Nucleic Acids Research Advance Access originally published online on February 18, 2007
Nucleic Acids Research 2007 35(5):1638-1648; doi:10.1093/nar/gkm033
Nucleic Acids Research, 2007, Vol. 35, No. 5 1638-1648
© 2007 The Author(s).
This is an Open Access article distributed under the terms of the Creative Commons Attribution Non-Commercial License (http://creativecommons.org/licenses/by-nc/2.0/uk/) which permits unrestricted non-commercial use, distribution, and reproduction in any medium, provided the original work is properly cited.
Structural Biology |
Insights into Fanconi Anaemia from the structure of human FANCE
Department of Biochemistry, University of Cambridge, Tennis Court Road, Cambridge, CB2 1GA, UK
*To whom correspondence should be addressed. Tel: 00441223333667; Fax: 00441223766002; Email: luca{at}cryst.bioc.cam.ac.uk
Received November 2, 2006. Revised December 20, 2006. Accepted January 5, 2007.

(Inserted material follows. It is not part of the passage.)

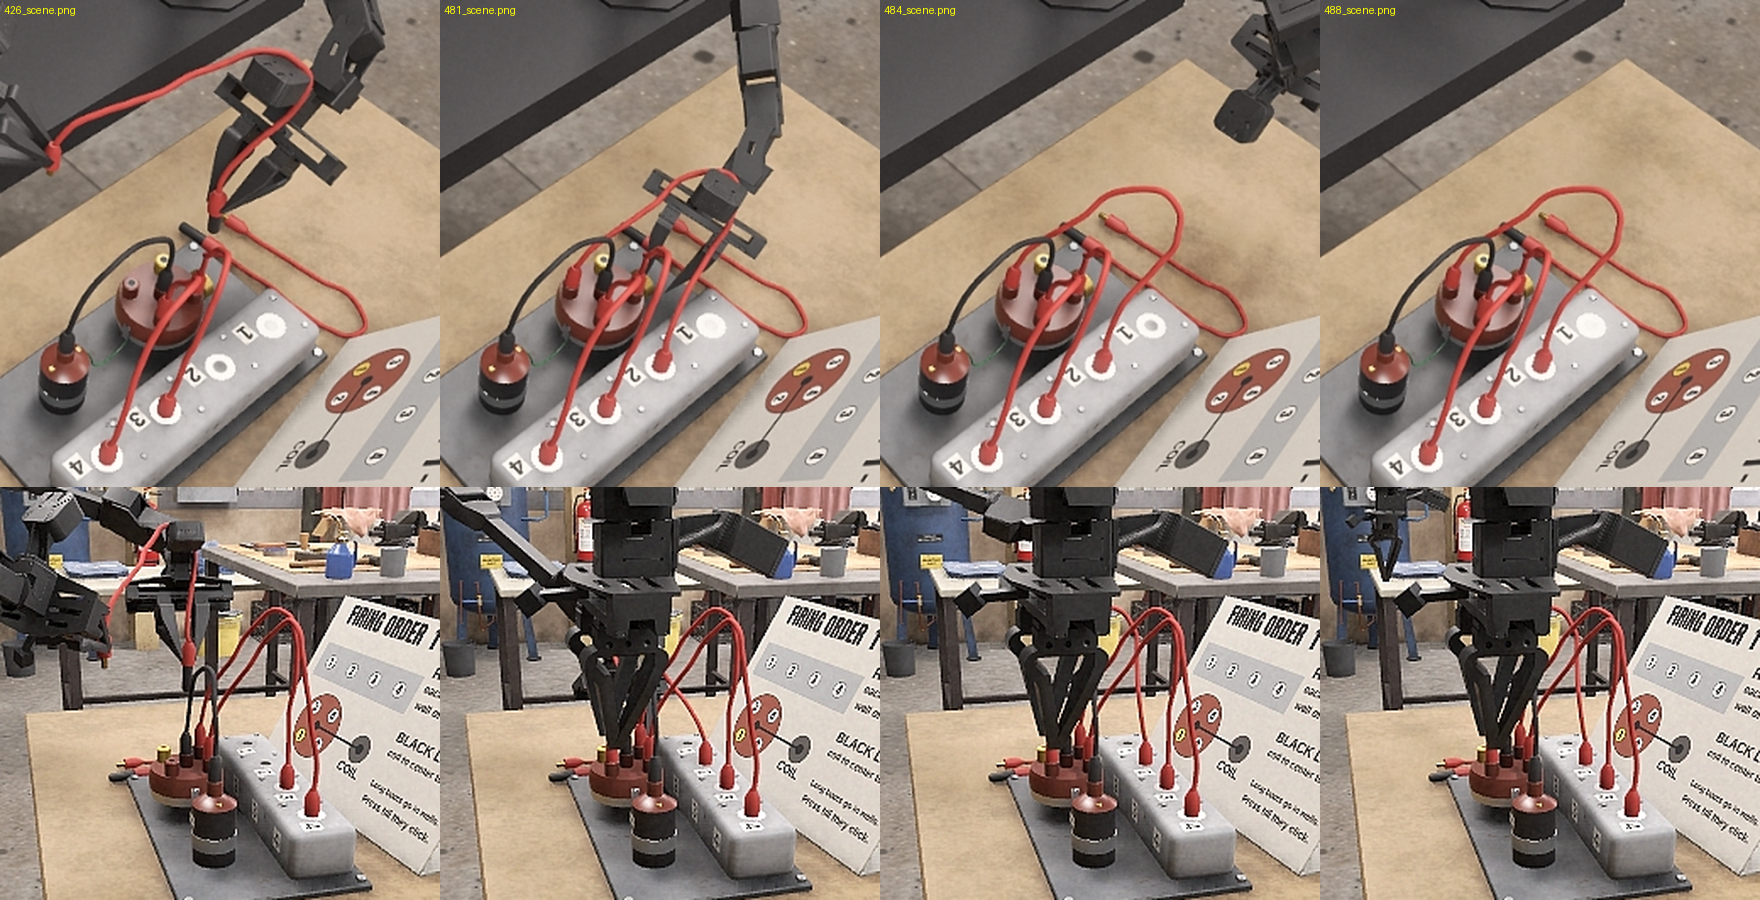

Fanconi Anaemia (FA) is a cancer predisposition disorder characterized by spontaneous chromosome breakage and high cellular sensitivity to genotoxic agents. In response to DNA damage, a multi-subunit assembly of FA proteins, the FA core complex, monoubiquitinates the downstream FANCD2 protein. The FANCE protein plays an essential role in the FA process of DNA repair as the FANCD2-binding component of the FA core complex. Here we report a crystallographic and biological study of human FANCE. The first structure of a FA protein reveals the presence of a repeated helical motif that provides a template for the structural rationalization of other proteins defective in Fanconi Anaemia. The portion of FANCE defined by our crystallographic analysis is sufficient for interaction with FANCD2, yielding structural information into the mode of FANCD2 recruitment to the FA core complex. Disease-associated mutations disrupt the FANCE–FANCD2 interaction, providing structural insight into the molecular mechanisms of FA pathogenesis.